BEN Hollingworth was 22 years old, a handsome lad with an engaging grin, a country boy, a gamekeeper on Lord Peel's estate in Swaledale. One day he drove his Land Rover up onto the moors and shot himself.

There'd been no warning, no clue, nothing to indicate his state of mind.

That was six years ago. And ever since, his mother Kathleen has been trying to make sense of it all and has now written a book, "trying to find a way through the pain and a meaning to life again."

She knows she's lucky - she has two other fine sons, Adam and Thomas, a smashing husband, Dave, and a home high up in Arkengarthdale which on a sunny day in early summer is as close to heaven as you can get.

"But for the first two years many times I felt I was on the verge of madness," she says. "If I didn't hold on tightly, I felt I would go screaming over the edge into a bottomless black hole."

Her family - all struggling too with the same burden of grief - kept her going and her "wonderful friends" who listened to her outpourings. She went straight back to her job as secretary at Arkengarthdale School - which is where Ben and his brothers had gone.

And she looked for Ben.

"I walked miles over the moors looking for him... I even went beating for the shoot - something I'd never done before - because I thought that was Ben's world and I would find him there."

Dave had dug his son's grave in St Mary's churchyard. Tom and his friend John Sunter built a stone man at Lemon Gill, the spot where Ben died. Adam planted a circle of daffodils around it. "An oasis of colour and hope in the wildness of the moor," says his mum. And Kathleen wrote...

"I was trying to make sense of something senseless, trying to put it in order."

In fact, the inquest into Ben's death recorded an open verdict rather than suicide, but Kathleen is neither convinced nor comforted. "He was a gamekeeper. Guns were his everyday tool. He knew what he was doing."

At first Kathleen's words tumbled onto the page, raw with grief, "incoherent scribblings". So when she saw a creative writing course advertised at Wensleydale School, she thought she would try it.

"It was intended, I think, for farmers who'd been affected by foot-and-mouth, a way of helping them cope. But it was just what I needed. The tutor, Allan Tuningley was first class."

Gradually, Kathleen was able to sort her thoughts and her writing into some sort of order. "It helped, it really did."

She attended a second course and the idea of actually putting her writings together into a book came to her.

"I had joined Compassionate Friends, an organisation of parents whose children have died and I'd found it very helpful. Reading from their library and seeing how other parents felt made me realise that what I was going through - that idea of madness - was really absolutely normal. Other people had felt just the same way and, impossible though it seemed, they'd come through it."

The book, a collection of short pieces, contains many of her own poems and writings, from the early bleakness to more recent, calmer reflections. There are also poems by AE Housman, Siegfried Sassoon, C Day Lewis, some wonderful illustrations by Andy Beck that capture perfectly Ben's world, that feeling and freedom of the moors.

There are also desperately poignant family snaps and some down-to-earth reminiscences by Ben's friends. "People tell me I would have my memories to comfort me, but my head was filled with too much pain," says Kathleen. "There was no room for happy memories."

The book was designed by Graham White and published by the Arkengarthdale Millennium Project. And now Kathleen too has come through to some extent. She smiles as her youngest son comes home with a cheerful shout.

"I'm very proud of the way my sons have coped. I couldn't have got through without them and my husband, but they were suffering just as much," she says. "I have a wonderful loving family, a good base of strength and love that helped us all."

Kathleen is calmer now. "We will never know why Ben did it, but I have come to accept that we all have our time to go and that was just Ben's time.

"I will never not grieve.
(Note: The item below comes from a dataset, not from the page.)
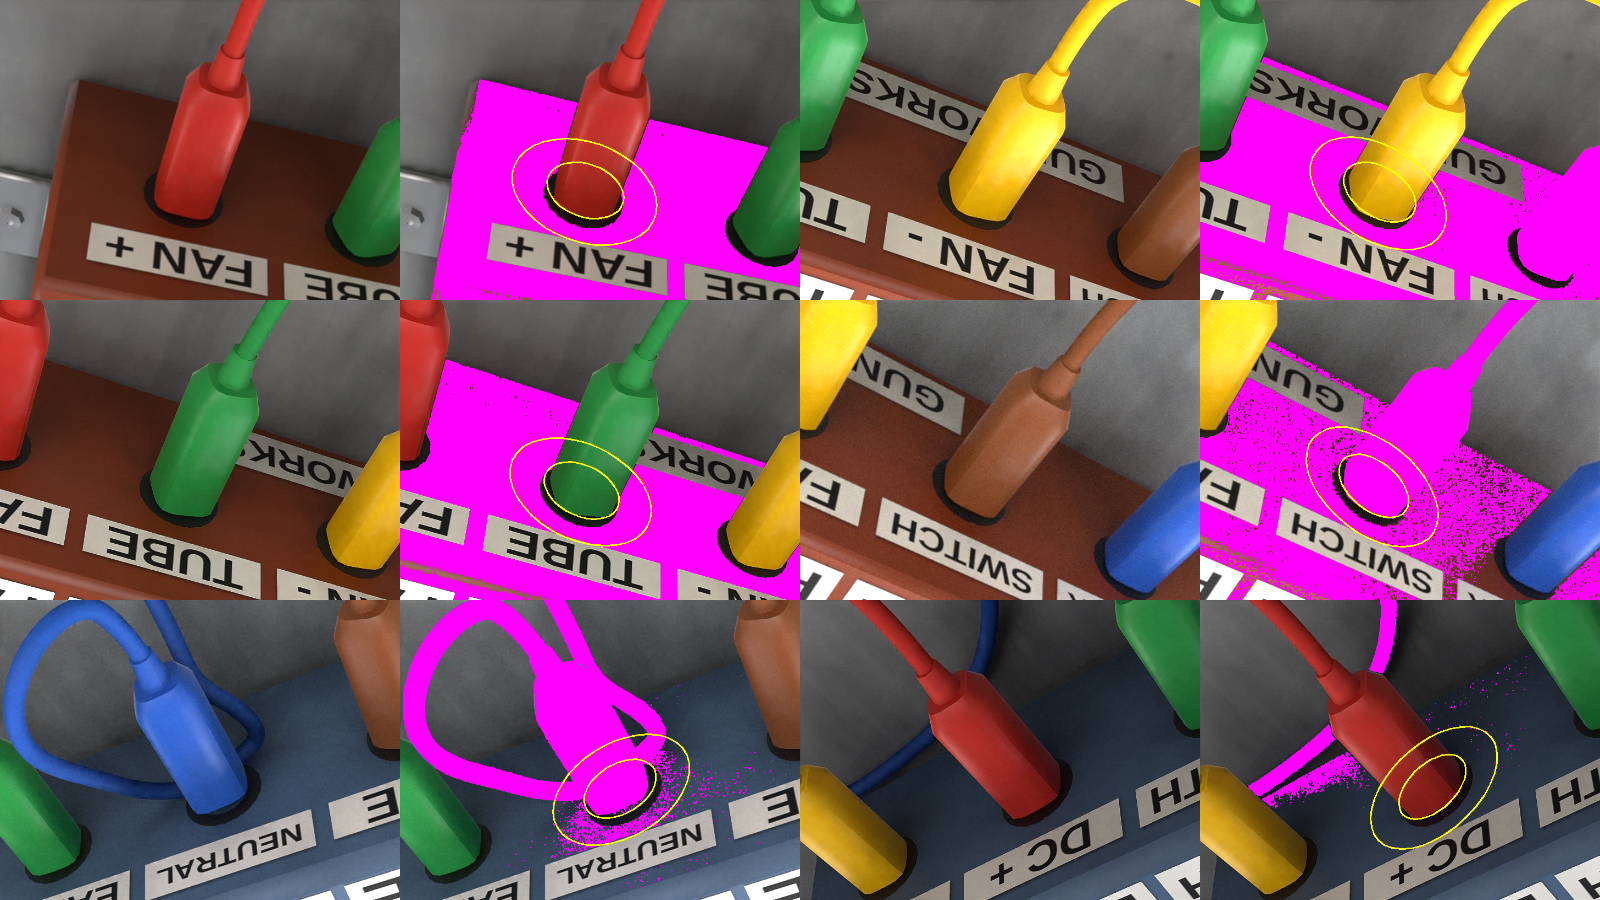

My grief is now part of me, as Ben was and is. But now I can think of the future, think that there might even be one, even look forward to it. Six years ago that seemed impossible.

"If my book helps anyone else, gives them some hope, then that would be a wonderful memorial to Ben."

*A Blond Boy with Buttercups by Kathleen Hollingworth, is published by the Arkengarthdale Millennium Project at £7.95. It is available from Ottakars in Darlington; Castle Hill Books, Richmond; Reeth Post Office; the Hazel Smith Gallery in Reeth and by post tel: 01748 884534. Profits from the sales go to some of Ben Hollingworth's favourite charities - the RSPCA, NSPCC, WSPA and to The Compassionate Friends.